Study Design and Participants
This prospective uncontrolled observational cohort study examined data from people who enrolled in a MindSpot treatment course between 1st January 2013 and 31st December 2019. MindSpot does not target people with BD and consequently the screening assessment has not included questions about that diagnosis or about symptoms of the disorder. However, we know that people with BD have used MindSpot, including several who have swung to the manic phase of the disorder while completing the course, and the screening assessment does include questions about medication. For the purposes of this study the clinic records of all the patients who reported taking Lithium were then examined for the stated reason for taking Lithium and whether there was confirmation of the diagnosis of BD by a psychiatrist. Treatment with Lithium is not a sensitive method of detecting BD, because an increasing number of people with bipolar disorder are treated with other mood stabilisers and antipsychotic medication, or remain undiagnosed (12). However, in Australia the prescription of Lithium is fairly specific for the diagnosis of BD, although Lithium is also sometimes prescribed as an adjuvant treatment for treatment resistant major depression and for mood instability without a clear diagnosis of BD. Hence, demographic information, completion rates, satisfaction and symptom scores at baseline and after treatment of the patients enrolled in a MindSpot course who reported taking Lithium (n=124), and who then had entries in their medical records either confirming the diagnosis of BD or the reason for taking Lithium (n=88, confirmed diagnosis of BD n=83, prescribed Lithium for other reasons n=5) were examined. Information confirming the reason for taking Lithium was not available for the remaining patients either because the clinicians did not ask or record the reason, or because the patients chose self directed treatment, with little or no clinician contact, which was available for part of the study period. The outcomes for patients taking Lithium and those with confirmed BD were then compared with those of all patients who commenced a treatment course in the first seven years of operation (N=21,745).

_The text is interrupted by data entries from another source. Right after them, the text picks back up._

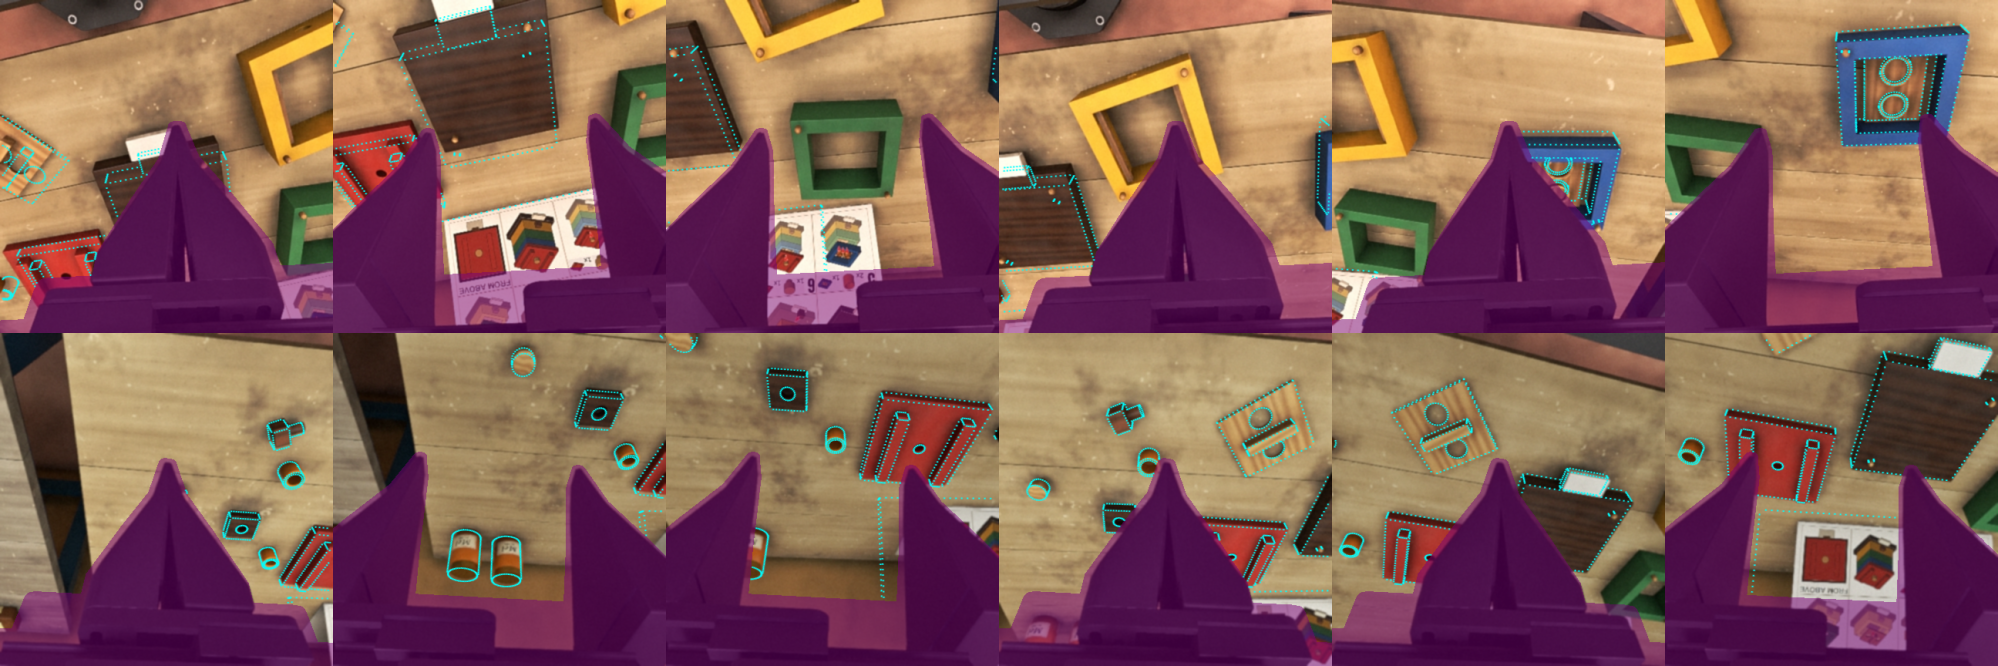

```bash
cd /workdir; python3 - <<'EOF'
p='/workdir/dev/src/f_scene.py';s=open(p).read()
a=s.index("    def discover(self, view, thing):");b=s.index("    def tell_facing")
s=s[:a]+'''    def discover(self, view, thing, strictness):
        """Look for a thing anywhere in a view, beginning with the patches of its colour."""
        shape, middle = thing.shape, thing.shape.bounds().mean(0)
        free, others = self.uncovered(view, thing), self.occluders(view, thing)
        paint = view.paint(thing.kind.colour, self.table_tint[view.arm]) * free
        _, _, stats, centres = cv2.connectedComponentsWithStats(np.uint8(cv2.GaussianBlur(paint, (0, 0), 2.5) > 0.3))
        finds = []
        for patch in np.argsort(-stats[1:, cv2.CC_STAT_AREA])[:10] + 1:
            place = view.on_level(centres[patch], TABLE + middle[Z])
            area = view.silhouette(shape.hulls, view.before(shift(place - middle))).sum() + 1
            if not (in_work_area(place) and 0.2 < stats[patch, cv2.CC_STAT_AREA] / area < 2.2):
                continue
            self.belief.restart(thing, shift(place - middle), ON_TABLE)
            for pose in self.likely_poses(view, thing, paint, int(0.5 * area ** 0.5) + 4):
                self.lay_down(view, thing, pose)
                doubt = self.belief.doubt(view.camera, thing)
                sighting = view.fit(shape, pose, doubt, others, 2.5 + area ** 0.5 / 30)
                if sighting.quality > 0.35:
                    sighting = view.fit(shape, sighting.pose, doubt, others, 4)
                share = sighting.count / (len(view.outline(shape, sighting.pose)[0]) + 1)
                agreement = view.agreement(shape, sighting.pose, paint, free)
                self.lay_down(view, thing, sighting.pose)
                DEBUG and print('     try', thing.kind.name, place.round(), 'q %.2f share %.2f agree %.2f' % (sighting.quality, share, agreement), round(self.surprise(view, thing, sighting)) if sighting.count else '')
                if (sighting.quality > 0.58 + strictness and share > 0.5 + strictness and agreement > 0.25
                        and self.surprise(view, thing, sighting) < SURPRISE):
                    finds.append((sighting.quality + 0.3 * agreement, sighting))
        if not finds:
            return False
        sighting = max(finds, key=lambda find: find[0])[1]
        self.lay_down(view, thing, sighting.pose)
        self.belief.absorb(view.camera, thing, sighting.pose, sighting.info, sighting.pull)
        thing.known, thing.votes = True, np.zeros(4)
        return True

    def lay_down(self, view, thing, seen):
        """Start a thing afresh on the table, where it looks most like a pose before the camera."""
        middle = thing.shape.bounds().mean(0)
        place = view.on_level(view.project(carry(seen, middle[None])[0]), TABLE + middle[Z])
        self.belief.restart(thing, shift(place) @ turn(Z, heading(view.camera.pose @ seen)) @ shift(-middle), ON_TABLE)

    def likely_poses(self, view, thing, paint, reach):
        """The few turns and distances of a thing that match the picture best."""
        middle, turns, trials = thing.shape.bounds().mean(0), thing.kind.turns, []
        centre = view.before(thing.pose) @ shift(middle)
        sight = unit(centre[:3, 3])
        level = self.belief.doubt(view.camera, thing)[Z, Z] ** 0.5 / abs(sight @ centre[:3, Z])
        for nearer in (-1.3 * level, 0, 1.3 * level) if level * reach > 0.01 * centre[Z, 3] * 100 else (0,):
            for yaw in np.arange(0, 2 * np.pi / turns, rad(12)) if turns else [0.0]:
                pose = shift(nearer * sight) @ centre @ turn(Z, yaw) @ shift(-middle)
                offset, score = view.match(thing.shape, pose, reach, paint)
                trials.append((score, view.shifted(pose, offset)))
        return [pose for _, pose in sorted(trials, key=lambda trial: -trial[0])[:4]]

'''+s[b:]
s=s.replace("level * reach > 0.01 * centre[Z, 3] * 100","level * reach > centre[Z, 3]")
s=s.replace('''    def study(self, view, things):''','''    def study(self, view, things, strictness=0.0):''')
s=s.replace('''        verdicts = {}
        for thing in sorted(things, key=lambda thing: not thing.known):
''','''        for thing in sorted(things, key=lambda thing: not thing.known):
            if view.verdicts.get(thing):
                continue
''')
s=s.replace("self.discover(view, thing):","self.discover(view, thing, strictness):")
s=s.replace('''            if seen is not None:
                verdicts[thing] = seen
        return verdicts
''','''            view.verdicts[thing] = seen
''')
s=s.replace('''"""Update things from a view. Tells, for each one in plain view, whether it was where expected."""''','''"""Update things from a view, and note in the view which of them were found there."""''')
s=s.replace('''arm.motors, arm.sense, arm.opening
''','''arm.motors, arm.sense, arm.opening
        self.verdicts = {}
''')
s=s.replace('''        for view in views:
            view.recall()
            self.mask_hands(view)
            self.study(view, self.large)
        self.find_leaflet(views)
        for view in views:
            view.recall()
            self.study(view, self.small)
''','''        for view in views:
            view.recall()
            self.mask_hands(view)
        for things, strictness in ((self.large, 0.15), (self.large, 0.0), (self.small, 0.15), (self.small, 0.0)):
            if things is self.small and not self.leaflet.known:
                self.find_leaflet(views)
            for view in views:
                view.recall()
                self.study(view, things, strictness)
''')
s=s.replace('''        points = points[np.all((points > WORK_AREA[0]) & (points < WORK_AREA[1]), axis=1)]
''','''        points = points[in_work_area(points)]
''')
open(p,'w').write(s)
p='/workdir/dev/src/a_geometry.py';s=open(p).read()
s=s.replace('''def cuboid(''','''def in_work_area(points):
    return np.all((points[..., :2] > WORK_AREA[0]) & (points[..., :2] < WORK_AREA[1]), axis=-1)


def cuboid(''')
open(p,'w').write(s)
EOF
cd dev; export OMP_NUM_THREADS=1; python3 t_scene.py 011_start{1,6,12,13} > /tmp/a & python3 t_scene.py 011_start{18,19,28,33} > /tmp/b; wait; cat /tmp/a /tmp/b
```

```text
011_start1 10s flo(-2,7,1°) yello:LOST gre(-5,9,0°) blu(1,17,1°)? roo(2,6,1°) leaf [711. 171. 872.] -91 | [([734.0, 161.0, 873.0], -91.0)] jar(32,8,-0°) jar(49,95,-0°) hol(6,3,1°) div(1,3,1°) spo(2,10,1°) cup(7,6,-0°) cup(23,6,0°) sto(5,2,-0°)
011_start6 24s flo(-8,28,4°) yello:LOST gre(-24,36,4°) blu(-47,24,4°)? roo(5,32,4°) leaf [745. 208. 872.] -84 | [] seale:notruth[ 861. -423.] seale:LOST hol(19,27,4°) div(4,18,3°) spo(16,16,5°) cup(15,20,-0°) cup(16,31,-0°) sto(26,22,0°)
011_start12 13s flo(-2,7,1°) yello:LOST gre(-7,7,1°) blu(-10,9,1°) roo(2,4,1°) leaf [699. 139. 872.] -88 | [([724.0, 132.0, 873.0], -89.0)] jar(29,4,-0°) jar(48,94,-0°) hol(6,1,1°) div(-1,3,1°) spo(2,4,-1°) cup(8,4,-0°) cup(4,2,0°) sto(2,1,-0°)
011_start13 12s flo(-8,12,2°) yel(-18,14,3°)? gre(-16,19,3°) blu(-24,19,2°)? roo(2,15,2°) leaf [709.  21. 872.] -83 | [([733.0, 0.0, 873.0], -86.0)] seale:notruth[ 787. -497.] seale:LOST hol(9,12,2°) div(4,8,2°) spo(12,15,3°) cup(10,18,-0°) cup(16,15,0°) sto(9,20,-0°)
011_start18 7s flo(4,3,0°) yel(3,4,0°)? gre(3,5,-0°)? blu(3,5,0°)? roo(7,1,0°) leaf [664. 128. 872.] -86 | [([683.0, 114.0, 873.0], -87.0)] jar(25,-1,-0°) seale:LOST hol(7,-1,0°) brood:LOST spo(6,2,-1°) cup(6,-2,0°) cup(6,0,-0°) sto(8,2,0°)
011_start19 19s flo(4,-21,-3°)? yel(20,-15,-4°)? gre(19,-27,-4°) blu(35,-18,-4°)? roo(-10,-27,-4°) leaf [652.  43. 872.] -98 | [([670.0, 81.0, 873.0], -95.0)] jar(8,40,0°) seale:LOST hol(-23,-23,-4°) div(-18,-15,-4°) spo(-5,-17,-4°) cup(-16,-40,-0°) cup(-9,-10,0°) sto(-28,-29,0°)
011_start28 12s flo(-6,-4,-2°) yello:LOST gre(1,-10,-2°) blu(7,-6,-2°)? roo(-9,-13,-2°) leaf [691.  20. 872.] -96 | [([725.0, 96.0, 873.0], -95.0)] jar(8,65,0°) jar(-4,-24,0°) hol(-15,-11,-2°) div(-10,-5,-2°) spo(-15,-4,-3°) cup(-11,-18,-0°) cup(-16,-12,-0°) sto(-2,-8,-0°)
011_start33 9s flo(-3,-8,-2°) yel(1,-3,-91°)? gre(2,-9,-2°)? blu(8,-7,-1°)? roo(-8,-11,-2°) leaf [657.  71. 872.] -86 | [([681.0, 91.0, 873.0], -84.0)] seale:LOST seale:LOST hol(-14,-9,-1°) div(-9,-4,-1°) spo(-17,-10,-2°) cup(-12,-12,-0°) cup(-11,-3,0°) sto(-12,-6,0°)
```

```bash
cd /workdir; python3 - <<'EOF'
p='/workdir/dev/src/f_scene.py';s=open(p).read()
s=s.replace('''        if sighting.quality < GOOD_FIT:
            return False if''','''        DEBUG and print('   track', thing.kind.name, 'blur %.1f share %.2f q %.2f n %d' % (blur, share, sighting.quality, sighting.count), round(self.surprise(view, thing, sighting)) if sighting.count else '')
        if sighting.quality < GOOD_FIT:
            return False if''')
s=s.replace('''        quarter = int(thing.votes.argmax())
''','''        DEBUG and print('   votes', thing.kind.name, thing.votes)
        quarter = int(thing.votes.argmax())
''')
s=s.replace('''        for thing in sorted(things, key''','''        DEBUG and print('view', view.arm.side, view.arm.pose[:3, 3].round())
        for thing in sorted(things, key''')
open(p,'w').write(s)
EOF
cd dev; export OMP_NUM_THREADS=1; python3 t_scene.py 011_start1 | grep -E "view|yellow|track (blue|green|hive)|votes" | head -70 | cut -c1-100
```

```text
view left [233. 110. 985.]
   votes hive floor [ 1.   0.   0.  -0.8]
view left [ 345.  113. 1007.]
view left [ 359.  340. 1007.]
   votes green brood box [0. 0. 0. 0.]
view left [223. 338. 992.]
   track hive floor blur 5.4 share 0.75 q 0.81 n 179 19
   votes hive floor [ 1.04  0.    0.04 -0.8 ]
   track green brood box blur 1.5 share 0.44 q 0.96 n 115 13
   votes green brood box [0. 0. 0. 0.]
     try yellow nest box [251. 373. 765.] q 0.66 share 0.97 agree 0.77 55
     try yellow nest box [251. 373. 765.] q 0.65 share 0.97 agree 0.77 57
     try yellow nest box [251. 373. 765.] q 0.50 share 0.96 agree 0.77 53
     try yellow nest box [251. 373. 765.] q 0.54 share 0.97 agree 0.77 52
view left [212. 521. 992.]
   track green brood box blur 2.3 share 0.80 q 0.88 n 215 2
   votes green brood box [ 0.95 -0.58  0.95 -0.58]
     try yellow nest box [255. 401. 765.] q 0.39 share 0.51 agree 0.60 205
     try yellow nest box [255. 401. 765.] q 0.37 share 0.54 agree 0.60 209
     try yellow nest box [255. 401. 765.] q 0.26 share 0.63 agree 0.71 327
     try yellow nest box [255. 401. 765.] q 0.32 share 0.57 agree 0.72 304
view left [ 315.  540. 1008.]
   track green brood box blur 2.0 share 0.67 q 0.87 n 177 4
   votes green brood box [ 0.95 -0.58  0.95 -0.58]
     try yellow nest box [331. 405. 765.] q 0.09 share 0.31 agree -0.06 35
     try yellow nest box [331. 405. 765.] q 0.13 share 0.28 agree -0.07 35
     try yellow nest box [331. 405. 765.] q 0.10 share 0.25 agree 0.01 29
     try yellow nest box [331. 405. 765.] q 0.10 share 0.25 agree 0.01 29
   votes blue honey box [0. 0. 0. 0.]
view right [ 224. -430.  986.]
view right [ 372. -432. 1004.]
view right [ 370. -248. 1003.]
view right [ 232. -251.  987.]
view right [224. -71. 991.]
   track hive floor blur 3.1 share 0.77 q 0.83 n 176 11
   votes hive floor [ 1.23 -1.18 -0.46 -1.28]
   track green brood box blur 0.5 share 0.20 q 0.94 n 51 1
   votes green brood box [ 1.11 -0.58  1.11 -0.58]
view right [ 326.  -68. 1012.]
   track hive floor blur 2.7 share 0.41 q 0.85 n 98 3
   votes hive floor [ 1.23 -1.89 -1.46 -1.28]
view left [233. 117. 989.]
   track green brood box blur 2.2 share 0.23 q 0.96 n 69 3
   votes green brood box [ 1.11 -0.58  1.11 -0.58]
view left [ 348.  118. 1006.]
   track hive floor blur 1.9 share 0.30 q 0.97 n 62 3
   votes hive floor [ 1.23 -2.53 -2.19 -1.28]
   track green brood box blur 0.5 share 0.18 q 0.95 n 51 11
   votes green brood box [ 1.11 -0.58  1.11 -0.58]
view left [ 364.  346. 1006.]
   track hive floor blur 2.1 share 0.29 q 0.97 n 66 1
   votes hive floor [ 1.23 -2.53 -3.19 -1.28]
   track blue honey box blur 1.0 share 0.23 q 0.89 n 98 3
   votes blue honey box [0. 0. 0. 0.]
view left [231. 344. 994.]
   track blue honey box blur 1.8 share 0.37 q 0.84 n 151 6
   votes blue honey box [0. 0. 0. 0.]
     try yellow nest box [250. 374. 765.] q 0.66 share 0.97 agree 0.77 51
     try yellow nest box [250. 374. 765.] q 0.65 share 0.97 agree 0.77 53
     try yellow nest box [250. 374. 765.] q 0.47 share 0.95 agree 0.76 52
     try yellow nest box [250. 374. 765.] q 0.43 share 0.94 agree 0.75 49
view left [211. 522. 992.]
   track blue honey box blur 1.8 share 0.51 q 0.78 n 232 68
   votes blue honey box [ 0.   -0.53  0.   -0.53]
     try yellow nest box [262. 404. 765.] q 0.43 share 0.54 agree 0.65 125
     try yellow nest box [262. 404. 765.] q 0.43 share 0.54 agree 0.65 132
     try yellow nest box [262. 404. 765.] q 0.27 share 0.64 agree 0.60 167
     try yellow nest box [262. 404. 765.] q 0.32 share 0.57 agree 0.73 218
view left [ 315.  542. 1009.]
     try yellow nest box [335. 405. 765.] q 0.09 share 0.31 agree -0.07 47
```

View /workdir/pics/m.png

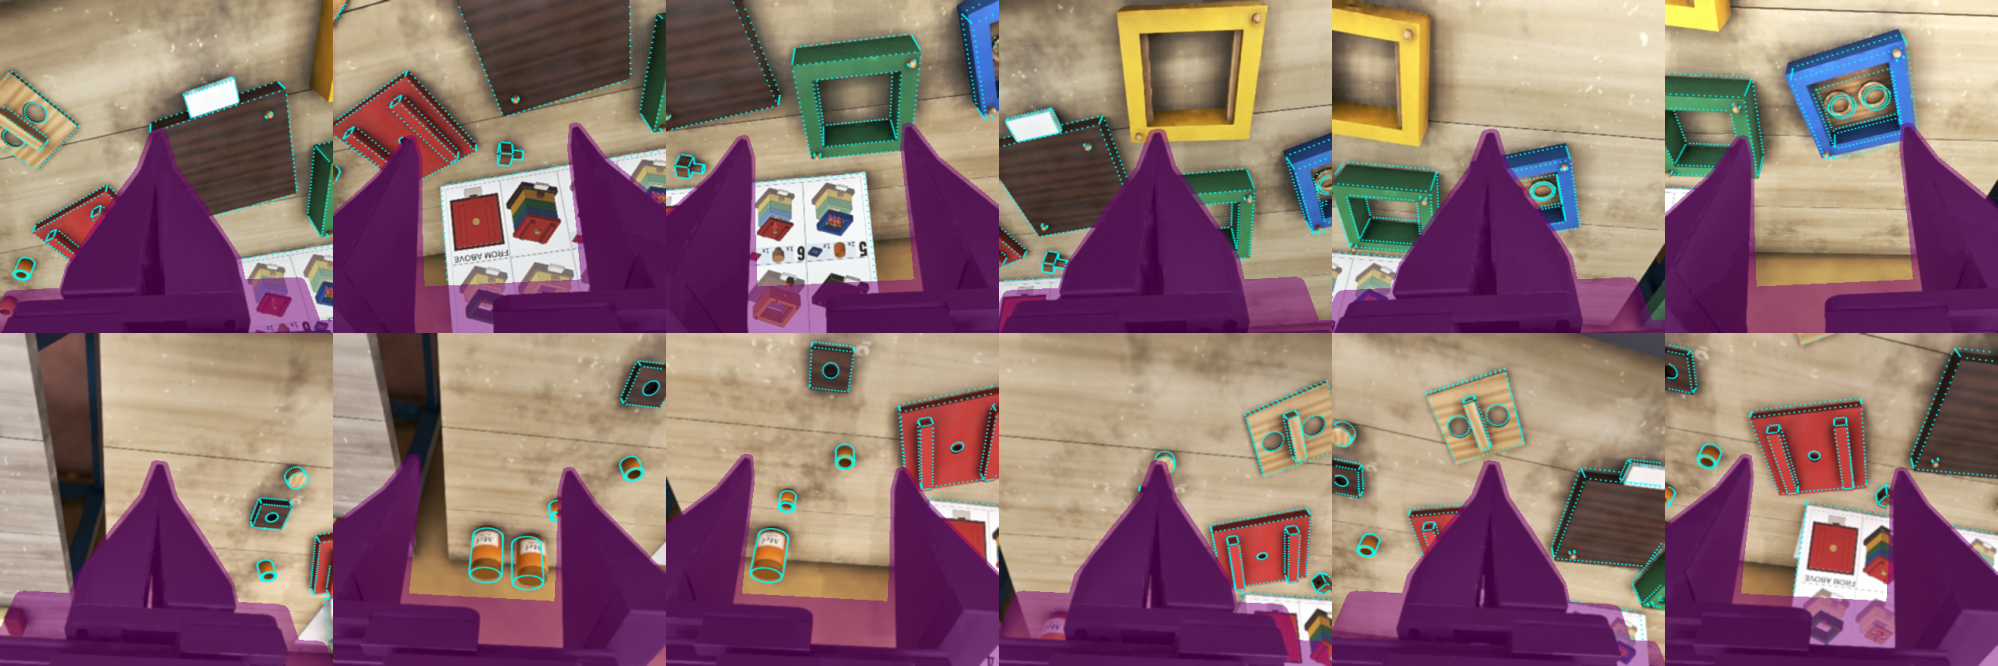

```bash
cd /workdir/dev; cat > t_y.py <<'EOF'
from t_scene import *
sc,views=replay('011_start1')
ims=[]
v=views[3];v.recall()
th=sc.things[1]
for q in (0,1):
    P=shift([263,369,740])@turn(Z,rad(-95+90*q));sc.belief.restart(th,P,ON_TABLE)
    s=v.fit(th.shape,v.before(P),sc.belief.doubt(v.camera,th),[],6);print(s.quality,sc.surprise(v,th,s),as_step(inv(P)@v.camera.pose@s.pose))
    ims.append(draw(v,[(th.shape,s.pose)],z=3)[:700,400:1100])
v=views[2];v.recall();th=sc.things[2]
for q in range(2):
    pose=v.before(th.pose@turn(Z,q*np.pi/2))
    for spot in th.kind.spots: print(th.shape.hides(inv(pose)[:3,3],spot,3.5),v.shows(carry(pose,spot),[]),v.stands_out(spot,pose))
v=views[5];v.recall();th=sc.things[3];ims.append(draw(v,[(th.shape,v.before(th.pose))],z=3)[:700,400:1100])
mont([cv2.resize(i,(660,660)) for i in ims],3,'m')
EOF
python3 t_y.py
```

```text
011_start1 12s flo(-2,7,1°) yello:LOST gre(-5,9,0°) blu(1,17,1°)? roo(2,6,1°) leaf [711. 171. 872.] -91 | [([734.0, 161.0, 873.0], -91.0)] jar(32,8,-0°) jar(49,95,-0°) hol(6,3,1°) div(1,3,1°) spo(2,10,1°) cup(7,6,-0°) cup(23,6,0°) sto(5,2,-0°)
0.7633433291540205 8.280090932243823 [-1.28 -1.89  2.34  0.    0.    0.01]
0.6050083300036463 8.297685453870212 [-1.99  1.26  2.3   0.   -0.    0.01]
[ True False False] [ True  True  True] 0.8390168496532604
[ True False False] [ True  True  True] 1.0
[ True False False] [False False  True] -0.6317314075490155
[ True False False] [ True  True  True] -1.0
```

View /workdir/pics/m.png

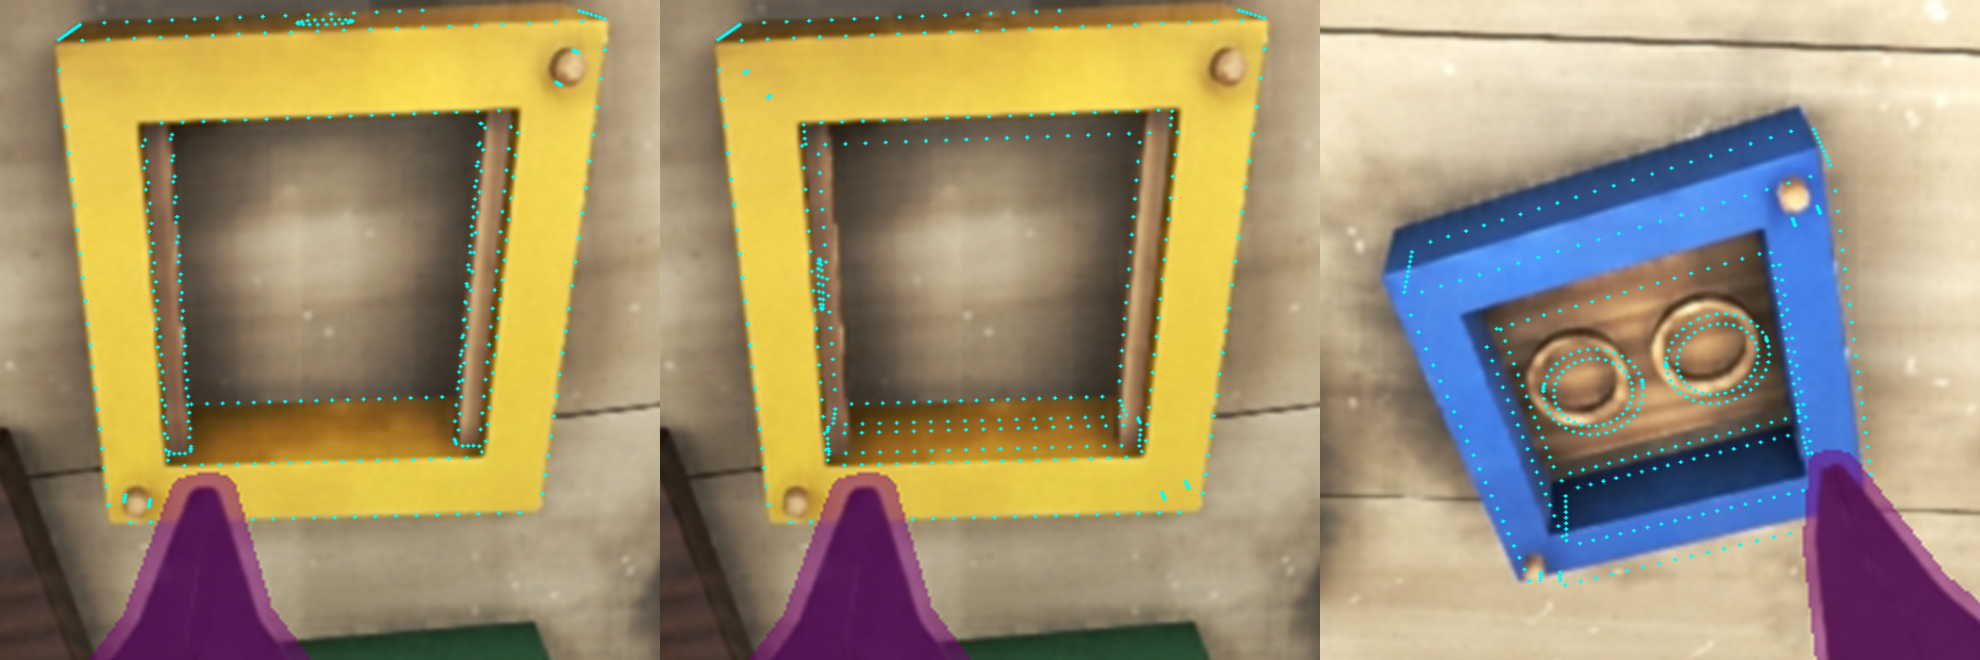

The MindSpot assessment, the nature and delivery of the treatment courses, and the procedure for maintaining patient safety in remote treatment are described in detail elsewhere (30, 31, 33). MindSpot delivers seven digital treatment courses, which were developed and validated in a series of randomized controlled trials at the Macquarie University online research clinic, the eCentreClinic (www.ecentreclinic.org). Four of these are based on transdiagnostic principles, recognising that people often simultaneously experience symptoms of anxiety and depression, and that common psychological skills are used to treat these symptoms. They are Mood Mechanic (for ages 18 – 25 years), the Wellbeing Course (26 – 65 years), Wellbeing Plus (over 65 years of age), and the Indigenous Wellbeing Course (for Aboriginal and Torres Strait Islander people) (30, 34-37). These four interventions are evidence-based psychological treatment programs that include psycho-education about mediators and moderators of symptoms, cognitive therapy, behavioural activation, graded exposure, sleep training, communication and interpersonal skills, problem solving, and relapse prevention (38, 39). MindSpot also offers disorder-specific courses for Obsessive Compulsive Disorder, Post Traumatic Stress Disorder, and chronic pain. Patients can choose a treatment course based on their presenting symptoms and age, and since the majority were adults seeking assessment and treatment for anxiety and depression, most elected to enrol in the Wellbeing Course.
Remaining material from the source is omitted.